Session Manager is a fully managed AWS system manager service, which allows you to connect your EC2 instances with temporary credentials and we can launch the servers without key pair and no SSH port in the security group.
In order to access EC2 instances we use the session manager, the instances must be running with an SSM agent installed and the operating system should be support SSM agent and also the EC2 instance should have AmazonSSMManagedCore privileges so that we can connect to the server through session manager without key pair and SSH port.
If you are using Amazon Linux 2, your SSM agent is already running and if you use Redhat or Ubuntu you should make sure that your SSM agent is already installed and The session manager basically supports Linux, Windows Server, and Raspbian. We can connect public servers and private servers through Session manager but we cannot connect to the database servers because the database servers subnets do not have a NAT gateway. if you want to use a session manager no need to maintain the key and rotate the keys
Prerequisites for Using Session Manager
Now let’s see these processes in action.
Navigate to IAM console and click on ‘Role’.
Then click on ‘Create role’.
Now, select EC2 to call your AWS services on your behalf and click on the ‘Next permission’ button.
Then select the policy which you want to give to the role to and click on ‘Next: Tags’.
Enter your tags and click on ‘Review’.
Enter a role name and description, then click on create the role.
After this launch an EC2 instance without a key pair or SSH port and attach the created IAM role to an EC2 instance, select an instance then go to Actions → Instance Settings → Attach/Replace IAM Role and attach a Role.
Click on Attach/Replace IAM Role options, you may directly add Amazon EC2 Role for SSM policy role to an instance like the image below.

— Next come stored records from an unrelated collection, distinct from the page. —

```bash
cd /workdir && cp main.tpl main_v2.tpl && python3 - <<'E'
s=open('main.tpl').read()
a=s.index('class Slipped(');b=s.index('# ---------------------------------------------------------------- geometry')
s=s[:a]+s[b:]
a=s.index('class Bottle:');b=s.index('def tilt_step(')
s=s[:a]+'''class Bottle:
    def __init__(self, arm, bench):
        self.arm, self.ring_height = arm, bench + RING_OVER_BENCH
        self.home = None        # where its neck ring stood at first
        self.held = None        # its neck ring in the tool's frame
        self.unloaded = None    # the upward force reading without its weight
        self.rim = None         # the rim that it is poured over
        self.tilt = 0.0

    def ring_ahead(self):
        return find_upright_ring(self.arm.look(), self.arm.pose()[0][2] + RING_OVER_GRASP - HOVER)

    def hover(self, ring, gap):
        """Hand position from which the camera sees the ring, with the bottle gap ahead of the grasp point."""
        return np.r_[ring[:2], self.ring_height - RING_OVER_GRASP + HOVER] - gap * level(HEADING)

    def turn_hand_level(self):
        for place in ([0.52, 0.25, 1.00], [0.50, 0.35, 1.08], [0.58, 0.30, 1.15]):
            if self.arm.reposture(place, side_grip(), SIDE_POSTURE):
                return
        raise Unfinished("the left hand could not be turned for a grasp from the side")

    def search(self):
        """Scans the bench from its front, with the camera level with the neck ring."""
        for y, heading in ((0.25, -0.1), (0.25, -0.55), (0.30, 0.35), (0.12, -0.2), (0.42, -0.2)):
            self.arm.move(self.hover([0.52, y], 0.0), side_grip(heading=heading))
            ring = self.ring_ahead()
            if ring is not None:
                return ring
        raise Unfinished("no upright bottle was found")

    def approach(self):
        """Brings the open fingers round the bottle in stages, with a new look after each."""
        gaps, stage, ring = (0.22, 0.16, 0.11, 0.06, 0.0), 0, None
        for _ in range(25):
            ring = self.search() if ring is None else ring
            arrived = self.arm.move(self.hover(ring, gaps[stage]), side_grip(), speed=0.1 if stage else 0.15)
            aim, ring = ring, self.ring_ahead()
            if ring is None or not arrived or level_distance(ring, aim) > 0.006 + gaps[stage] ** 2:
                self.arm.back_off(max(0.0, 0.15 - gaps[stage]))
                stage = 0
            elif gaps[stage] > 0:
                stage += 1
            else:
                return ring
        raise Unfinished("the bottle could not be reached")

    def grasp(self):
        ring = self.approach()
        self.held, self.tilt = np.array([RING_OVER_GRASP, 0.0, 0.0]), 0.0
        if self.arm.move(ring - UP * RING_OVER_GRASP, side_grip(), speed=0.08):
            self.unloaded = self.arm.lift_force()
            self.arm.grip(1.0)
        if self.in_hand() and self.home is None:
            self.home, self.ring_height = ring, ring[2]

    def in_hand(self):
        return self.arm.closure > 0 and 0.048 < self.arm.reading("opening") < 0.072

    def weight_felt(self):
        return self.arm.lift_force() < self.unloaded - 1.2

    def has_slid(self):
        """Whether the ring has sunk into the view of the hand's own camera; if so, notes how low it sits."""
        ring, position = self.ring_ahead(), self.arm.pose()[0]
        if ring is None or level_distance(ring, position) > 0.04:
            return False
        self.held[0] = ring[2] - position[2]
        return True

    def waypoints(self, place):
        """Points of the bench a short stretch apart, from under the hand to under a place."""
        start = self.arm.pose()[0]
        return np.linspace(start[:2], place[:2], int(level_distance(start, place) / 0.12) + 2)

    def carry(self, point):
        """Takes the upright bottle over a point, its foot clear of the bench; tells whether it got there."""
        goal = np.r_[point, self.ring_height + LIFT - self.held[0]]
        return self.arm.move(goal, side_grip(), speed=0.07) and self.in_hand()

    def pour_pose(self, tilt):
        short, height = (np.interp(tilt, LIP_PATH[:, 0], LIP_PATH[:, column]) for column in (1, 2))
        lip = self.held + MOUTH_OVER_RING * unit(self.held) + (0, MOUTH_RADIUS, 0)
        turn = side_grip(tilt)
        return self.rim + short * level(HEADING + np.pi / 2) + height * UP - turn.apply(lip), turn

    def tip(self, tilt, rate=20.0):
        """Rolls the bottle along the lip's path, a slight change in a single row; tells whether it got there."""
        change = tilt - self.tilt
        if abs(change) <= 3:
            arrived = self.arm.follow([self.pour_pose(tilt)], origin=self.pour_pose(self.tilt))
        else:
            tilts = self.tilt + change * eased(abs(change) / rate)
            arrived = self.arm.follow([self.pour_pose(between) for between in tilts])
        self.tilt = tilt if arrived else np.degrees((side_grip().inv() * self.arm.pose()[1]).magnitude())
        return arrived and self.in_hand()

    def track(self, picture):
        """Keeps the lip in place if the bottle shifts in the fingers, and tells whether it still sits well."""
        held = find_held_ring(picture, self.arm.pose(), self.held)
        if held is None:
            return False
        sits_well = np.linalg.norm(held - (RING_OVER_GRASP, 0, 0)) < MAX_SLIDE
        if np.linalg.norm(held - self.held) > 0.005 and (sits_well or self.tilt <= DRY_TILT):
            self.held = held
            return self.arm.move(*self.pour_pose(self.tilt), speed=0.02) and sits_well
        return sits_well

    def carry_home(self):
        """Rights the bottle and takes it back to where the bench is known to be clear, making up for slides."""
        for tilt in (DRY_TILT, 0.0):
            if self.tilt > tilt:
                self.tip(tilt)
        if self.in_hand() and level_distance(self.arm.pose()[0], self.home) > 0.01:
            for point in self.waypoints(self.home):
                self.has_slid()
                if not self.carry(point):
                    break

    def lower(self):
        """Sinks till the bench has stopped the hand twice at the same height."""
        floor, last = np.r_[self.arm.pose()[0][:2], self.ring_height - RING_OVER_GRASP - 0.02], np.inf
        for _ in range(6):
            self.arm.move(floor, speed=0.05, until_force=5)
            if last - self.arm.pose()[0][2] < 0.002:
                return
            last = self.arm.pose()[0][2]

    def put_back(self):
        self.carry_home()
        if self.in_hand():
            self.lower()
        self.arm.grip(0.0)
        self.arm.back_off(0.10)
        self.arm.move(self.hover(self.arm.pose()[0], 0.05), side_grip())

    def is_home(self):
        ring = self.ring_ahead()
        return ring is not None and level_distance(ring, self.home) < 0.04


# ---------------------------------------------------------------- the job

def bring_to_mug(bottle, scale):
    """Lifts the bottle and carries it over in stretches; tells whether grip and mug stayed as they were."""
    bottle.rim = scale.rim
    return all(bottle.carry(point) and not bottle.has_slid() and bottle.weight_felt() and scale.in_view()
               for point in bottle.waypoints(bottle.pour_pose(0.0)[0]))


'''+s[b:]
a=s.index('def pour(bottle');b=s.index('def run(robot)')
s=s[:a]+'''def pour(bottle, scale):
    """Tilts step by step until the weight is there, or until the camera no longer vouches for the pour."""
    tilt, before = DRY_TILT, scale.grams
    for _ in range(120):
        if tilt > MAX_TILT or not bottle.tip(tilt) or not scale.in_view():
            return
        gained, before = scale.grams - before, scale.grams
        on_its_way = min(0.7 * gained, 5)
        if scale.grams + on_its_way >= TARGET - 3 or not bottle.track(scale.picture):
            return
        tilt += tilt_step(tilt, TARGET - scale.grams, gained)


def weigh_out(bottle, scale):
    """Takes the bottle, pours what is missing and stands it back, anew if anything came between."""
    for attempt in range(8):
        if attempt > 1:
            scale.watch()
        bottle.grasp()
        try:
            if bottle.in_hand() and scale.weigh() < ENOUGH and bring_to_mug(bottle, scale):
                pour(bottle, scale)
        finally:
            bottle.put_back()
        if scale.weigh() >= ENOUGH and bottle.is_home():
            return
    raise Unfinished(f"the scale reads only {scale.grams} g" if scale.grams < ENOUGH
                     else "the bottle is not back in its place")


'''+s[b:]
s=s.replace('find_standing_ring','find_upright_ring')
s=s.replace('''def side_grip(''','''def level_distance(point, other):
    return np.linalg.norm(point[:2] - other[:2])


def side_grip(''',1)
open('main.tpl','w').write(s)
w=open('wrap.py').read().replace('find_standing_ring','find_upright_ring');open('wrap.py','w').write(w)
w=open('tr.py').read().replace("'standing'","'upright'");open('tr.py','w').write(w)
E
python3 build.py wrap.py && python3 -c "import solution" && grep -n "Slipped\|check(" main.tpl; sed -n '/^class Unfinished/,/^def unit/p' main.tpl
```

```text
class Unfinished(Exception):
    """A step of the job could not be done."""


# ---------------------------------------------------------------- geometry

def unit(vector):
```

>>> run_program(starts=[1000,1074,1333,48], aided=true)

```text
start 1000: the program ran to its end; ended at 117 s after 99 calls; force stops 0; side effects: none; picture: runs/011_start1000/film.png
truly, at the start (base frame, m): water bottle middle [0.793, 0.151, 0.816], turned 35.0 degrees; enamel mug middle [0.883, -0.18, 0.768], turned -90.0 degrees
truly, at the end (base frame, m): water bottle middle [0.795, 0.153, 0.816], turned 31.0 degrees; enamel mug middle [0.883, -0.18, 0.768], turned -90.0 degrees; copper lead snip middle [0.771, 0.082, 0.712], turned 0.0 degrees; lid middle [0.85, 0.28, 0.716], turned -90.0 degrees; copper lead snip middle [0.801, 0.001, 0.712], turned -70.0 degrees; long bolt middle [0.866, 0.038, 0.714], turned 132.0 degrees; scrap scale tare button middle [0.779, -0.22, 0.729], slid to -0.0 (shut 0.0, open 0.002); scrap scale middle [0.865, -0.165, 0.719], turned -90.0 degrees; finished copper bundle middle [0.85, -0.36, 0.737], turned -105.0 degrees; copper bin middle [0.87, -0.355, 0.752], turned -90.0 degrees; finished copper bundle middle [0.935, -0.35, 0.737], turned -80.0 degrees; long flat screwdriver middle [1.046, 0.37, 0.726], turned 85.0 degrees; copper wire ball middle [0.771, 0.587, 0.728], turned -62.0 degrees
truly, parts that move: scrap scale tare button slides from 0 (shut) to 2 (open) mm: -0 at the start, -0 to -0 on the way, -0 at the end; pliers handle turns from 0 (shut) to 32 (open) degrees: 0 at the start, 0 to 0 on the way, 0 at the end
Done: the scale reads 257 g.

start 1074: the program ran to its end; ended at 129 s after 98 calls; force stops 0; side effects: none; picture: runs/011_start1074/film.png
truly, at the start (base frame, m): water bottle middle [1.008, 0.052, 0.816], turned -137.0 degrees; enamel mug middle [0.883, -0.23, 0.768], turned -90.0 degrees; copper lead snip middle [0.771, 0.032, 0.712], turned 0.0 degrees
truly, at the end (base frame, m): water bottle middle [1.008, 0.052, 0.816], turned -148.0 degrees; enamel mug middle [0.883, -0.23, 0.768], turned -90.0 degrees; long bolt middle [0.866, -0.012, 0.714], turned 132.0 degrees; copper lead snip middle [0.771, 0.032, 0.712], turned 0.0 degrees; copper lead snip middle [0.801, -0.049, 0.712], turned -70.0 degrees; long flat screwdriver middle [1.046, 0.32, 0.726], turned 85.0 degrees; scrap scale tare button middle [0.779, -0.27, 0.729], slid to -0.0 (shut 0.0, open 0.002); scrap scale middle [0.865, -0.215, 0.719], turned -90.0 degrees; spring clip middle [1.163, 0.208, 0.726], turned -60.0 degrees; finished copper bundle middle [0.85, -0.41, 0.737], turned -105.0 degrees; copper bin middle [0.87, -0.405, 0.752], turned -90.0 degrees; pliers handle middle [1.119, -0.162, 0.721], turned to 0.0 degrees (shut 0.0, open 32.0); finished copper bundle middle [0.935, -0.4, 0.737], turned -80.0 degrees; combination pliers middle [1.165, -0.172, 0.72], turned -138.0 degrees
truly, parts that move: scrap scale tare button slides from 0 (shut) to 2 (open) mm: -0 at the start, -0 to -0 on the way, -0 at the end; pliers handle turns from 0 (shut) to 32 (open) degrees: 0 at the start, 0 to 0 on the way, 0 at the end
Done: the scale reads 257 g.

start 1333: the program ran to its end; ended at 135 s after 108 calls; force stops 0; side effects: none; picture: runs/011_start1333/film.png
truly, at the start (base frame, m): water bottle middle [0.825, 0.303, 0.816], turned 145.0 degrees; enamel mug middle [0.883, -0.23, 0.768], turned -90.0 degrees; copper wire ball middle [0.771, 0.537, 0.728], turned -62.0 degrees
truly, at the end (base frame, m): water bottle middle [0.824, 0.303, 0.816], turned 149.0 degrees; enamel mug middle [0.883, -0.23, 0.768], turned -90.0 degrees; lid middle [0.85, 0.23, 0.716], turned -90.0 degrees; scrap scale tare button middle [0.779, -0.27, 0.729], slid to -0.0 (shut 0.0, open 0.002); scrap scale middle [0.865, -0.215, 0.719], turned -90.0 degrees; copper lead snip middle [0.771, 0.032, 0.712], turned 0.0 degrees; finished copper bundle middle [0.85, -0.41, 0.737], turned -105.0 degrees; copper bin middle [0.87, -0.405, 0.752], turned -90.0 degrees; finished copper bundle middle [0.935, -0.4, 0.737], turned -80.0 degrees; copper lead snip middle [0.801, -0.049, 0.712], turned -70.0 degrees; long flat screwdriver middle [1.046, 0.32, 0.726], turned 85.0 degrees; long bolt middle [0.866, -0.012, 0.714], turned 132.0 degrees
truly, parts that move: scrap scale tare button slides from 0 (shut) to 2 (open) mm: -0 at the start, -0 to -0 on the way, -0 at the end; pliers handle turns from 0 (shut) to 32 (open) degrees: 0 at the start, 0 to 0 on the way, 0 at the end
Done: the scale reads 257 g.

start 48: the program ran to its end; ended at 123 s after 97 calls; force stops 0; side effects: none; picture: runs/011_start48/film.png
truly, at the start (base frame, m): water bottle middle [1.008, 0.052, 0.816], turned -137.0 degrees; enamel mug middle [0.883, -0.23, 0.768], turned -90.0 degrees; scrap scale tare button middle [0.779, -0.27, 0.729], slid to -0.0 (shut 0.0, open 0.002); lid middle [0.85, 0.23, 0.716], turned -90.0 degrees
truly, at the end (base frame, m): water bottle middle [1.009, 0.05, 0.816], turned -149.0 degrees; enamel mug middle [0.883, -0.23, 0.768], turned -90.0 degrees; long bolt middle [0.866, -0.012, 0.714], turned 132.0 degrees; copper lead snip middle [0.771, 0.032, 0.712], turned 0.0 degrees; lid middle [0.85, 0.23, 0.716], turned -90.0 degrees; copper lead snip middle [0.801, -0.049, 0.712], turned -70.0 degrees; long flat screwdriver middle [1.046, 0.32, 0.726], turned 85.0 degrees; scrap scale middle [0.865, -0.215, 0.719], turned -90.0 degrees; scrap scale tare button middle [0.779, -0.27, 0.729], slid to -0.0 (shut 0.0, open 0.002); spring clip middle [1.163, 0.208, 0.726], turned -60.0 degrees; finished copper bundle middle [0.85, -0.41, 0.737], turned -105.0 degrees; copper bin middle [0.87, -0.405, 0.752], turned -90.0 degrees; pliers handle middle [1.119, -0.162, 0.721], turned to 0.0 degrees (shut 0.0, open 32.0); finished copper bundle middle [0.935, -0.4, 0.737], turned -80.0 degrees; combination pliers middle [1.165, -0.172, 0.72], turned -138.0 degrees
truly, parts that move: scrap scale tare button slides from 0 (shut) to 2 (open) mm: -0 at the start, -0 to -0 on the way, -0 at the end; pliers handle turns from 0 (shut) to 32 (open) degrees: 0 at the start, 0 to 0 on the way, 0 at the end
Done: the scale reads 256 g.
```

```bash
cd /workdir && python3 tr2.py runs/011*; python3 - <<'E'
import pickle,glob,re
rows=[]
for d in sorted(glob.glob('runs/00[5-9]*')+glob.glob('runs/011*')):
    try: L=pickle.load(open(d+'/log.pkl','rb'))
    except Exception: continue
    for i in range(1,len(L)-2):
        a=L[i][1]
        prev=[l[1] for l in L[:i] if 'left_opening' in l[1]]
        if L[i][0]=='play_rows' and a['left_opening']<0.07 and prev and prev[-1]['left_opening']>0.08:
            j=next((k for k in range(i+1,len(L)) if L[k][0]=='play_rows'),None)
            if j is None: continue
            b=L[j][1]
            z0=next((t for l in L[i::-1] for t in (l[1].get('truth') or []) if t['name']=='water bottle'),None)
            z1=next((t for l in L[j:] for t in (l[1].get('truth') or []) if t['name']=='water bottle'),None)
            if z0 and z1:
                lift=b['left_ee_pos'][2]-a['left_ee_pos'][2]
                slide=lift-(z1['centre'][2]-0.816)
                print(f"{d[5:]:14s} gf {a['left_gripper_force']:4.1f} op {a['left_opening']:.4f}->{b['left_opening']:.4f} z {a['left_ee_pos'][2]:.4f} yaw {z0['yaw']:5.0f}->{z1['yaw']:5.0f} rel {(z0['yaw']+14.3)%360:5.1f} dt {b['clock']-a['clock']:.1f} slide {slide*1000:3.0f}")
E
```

We will be logging into the server using Session Manager using assigned SSM permissions and the SSM agent installed. Please follow the following process to login to the server.
Navigate to Systems Manager console and go to the Session Manager section on the left pane of the window.
After clicking on Session manager we would be navigated to the session manager as shown below. Please select the start session and you would see a list of instances that are having SSM agent installed and SSM permissions assigned.
Then click on the start session.
Select the instance that you wish to log in to and click on the start session and then you will be logged in as SSM-user.
To check if you are logged into the server, you can use ifconfig. You can also cross-check the private IP address of your server along with the IP address used to log in.
There are some minor restrictions when using AWS Session Manager over SSH. The most important one being that you cannot transfer files with AWS Session Manager. To get around this issue though, you can leverage an S3 bucket and the AWS CLI to swap data. It’s not quite the same as using SCP of course.
Using AWS Session Manager instead of SSH allows you to simplify authentication, authorization, networking, as well as optimize your audit logs for administrator sessions on EC2 instances for security and compliance regulations.
If you are looking for immutable virtual machines and only need remote access for debugging then say goodbye to SSH and leverage AWS Session Manager as your alternative.